This is certainly not what the marketing people at Apple had in mind when they came up with their slogan.
Researchers at the Chinese Academy of Sciences in Kunming have found that while the prefrontal cortex of humans express the type II splice form of neuropsin – a protein involved in learning and memory – primates brains do not.
Earlier work showed it was not expressed in the brains of lesser apes and Old World monkeys.

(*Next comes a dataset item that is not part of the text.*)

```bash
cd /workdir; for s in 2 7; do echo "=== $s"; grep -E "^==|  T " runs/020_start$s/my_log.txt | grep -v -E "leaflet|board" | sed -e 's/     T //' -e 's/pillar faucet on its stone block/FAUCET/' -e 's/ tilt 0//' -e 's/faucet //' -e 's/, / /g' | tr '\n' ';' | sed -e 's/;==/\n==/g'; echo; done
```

- Yi Li, et al. Recent origin of a hominoid-specific splice form of neuropsin, a gene involved in learning and memory. Molecular Biology and Evolution 2004 21(11):2111-2115; doi:10.1093/molbev/msh220.
Now, they have shown the same results for two great ape species, chimpanzees and orangutans.
- Zhi-xiang Lu, et al. A Human-Specific Mutation Leads to the Origin of a Novel Splice Form of Neuropsin (KLK8), a Gene Involved in Learning and Memory. Human Mutation; May 2007; (DOI: 10.1002/humu.20547) [press release]
This is interesting because the ancestors of present-day chimps and humans diverged about 5 million years ago. (Orangutans did the same about 14 million years ago.) It follows that the mutation happened in humans – and only in humans – less than 5 million years ago.
Are we to take from this that the mutation caused human learning and memory to change in important ways sometime after 5 million years ago? That would depend on the importance of type II neuropsin to human cognition. Not being a neuroscientist, and being generally unable to wade through the crowded mass of technical jargon making up the verbiage in most science papers, I will await the analysis of more astute minds.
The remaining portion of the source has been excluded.